The Model Context Protocol (MCP) is an open-source standard designed to connect LLMs to data sources, developer tools, and external environments. MCP establishes a bidirectional communication channel between client applications (like Cursor, Claude Desktop, or custom agent systems) and servers hosting data or capabilities. Standardizing instructions via SKILL.md enables LLMs to query databases, read local files, execute terminal commands, and integrate third-party APIs. SkillMD allows you to find ready-to-run MCP servers and prompt instructions for various occupations and technical tasks.
The Structure of a Professional SKILL.md File
A valid SKILL.md configuration is designed to be easily read by humans and parsed by LLMs. It contains precise system instructions, trigger conditions, required parameters, and execution examples. Below is the typical architectural blueprint of a professional agent skill:
- Metadata & Core Scope: Declares the name of the skill, author details, target models, and a description of the capability.
- Triggers & Intent Detection: Details semantic triggers that help the agent decide when to invoke this skill.
- System Prompts: Explicit system-level instructions that direct the agent's behavior, personality, safety guardrails, and formatting preferences.
- Capabilities & Tools: Lists the files, databases, or APIs the agent must access to complete the tasks.
- Few-Shot Examples: Demonstrates real inputs and outputs, helping the model generalize behavior through in-context learning.
Optimizing Agent Workflows for Modern LLMs
Writing effective agent skills requires deep knowledge of prompt engineering. With the release of advanced reasoning models like Claude 3.5 Sonnet, ChatGPT o1, and DeepSeek-V3, prompt templates must focus on structured thinking. Developers are encouraged to use XML tags (e.g., <thought>, <context>, and <rules>) to isolate execution boundaries.
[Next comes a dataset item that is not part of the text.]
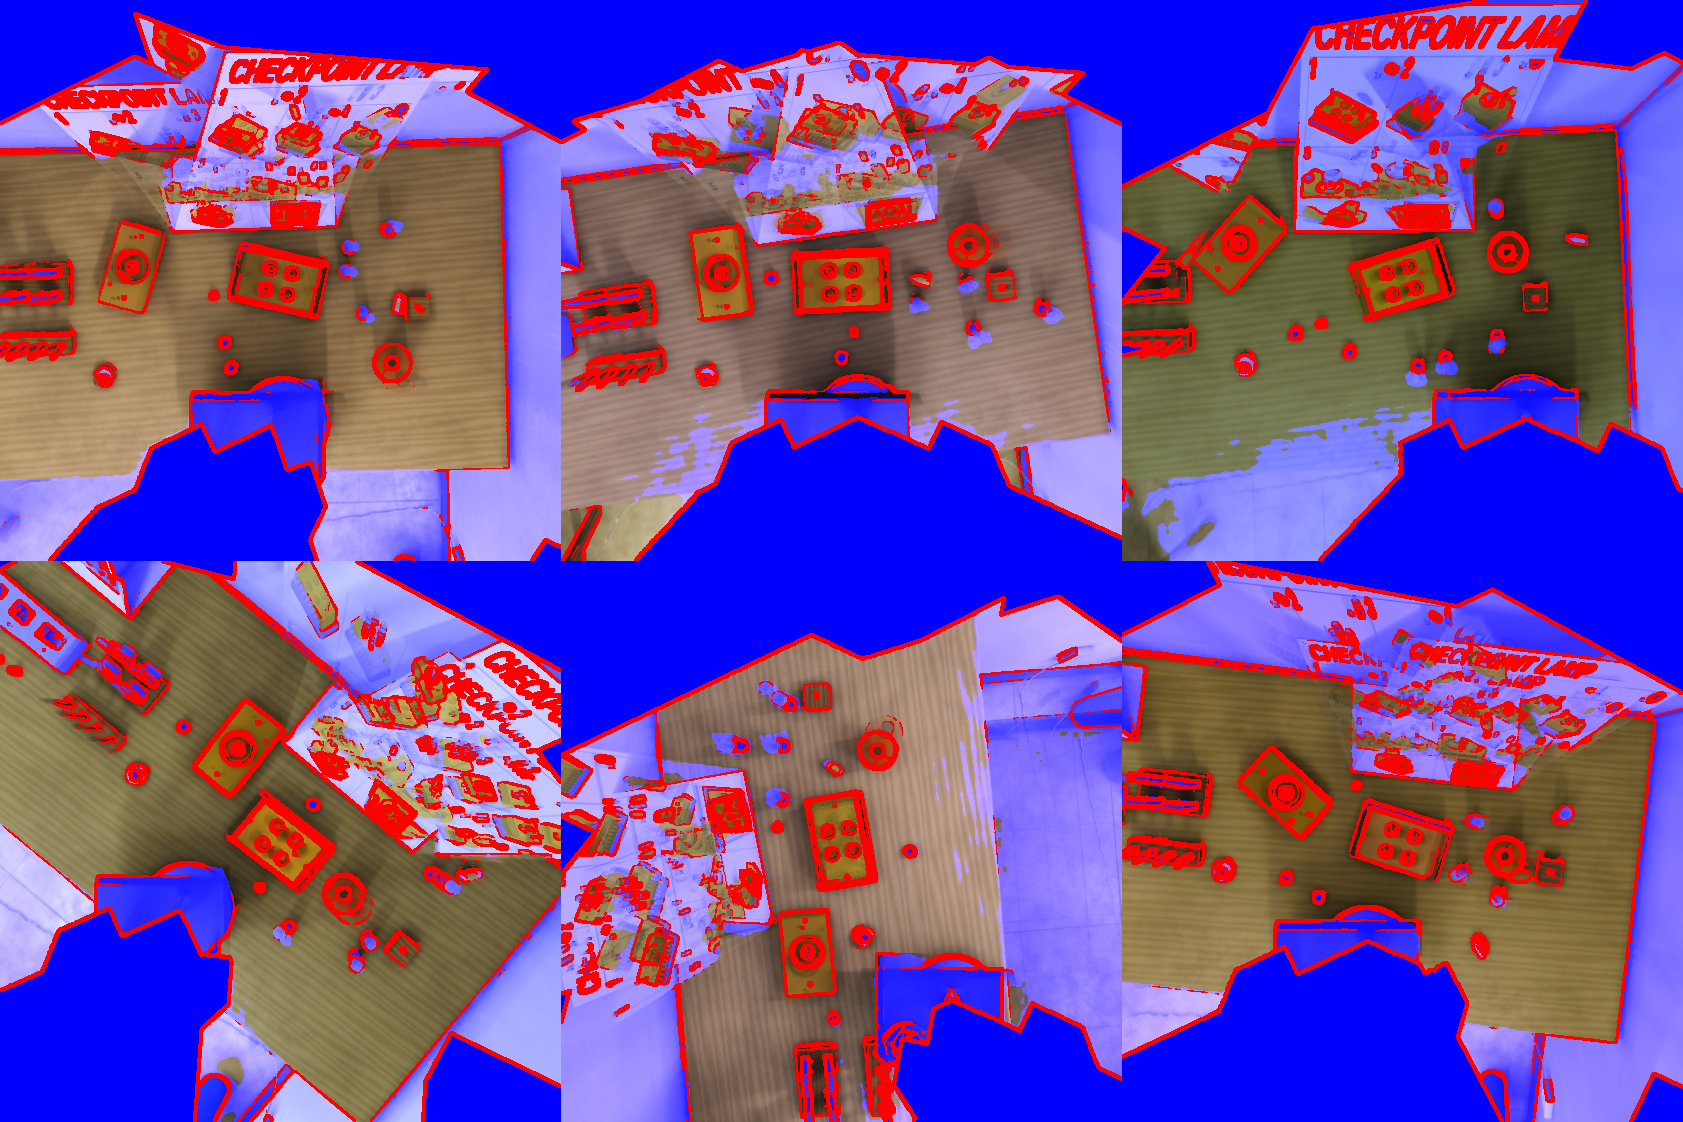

Standardized prompts prevent agents from suffering from context drift, ensuring that long-running tasks remain aligned with the initial system parameters.
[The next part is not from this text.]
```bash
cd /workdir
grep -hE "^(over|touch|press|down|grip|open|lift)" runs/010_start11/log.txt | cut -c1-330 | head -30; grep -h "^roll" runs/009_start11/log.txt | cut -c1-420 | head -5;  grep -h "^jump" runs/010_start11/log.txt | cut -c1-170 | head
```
Exploring by SOC Occupations and Creator Profiles
What makes SkillMD unique is its taxonomy. Instead of simple text search, we parse and organize files according to the Standard Occupational Classification (SOC) system. This means you can discover skills written for Computer and Mathematical roles, Business and Financial operations, Legal, Design, and and Educational Instruction fields. By tracking creator profiles, developers can study how different teams organize their custom instructions, compare version updates, and fork public configs for specialized enterprise use cases.
SkillMD operates as a high-performance index running on a fast Go backend and a highly responsive Astro SSR frontend. All search queries execute in milliseconds, featuring smart debouncing to prevent multiple API requests while keeping user data secure. Join our community of developers to standardize your AI agent instructions and optimize your LLM prompting workflows today.
Frequently Asked Questions
A practical guide to agent skills: what they are, how to inspect them, and how SkillMD helps you explore the ecosystem.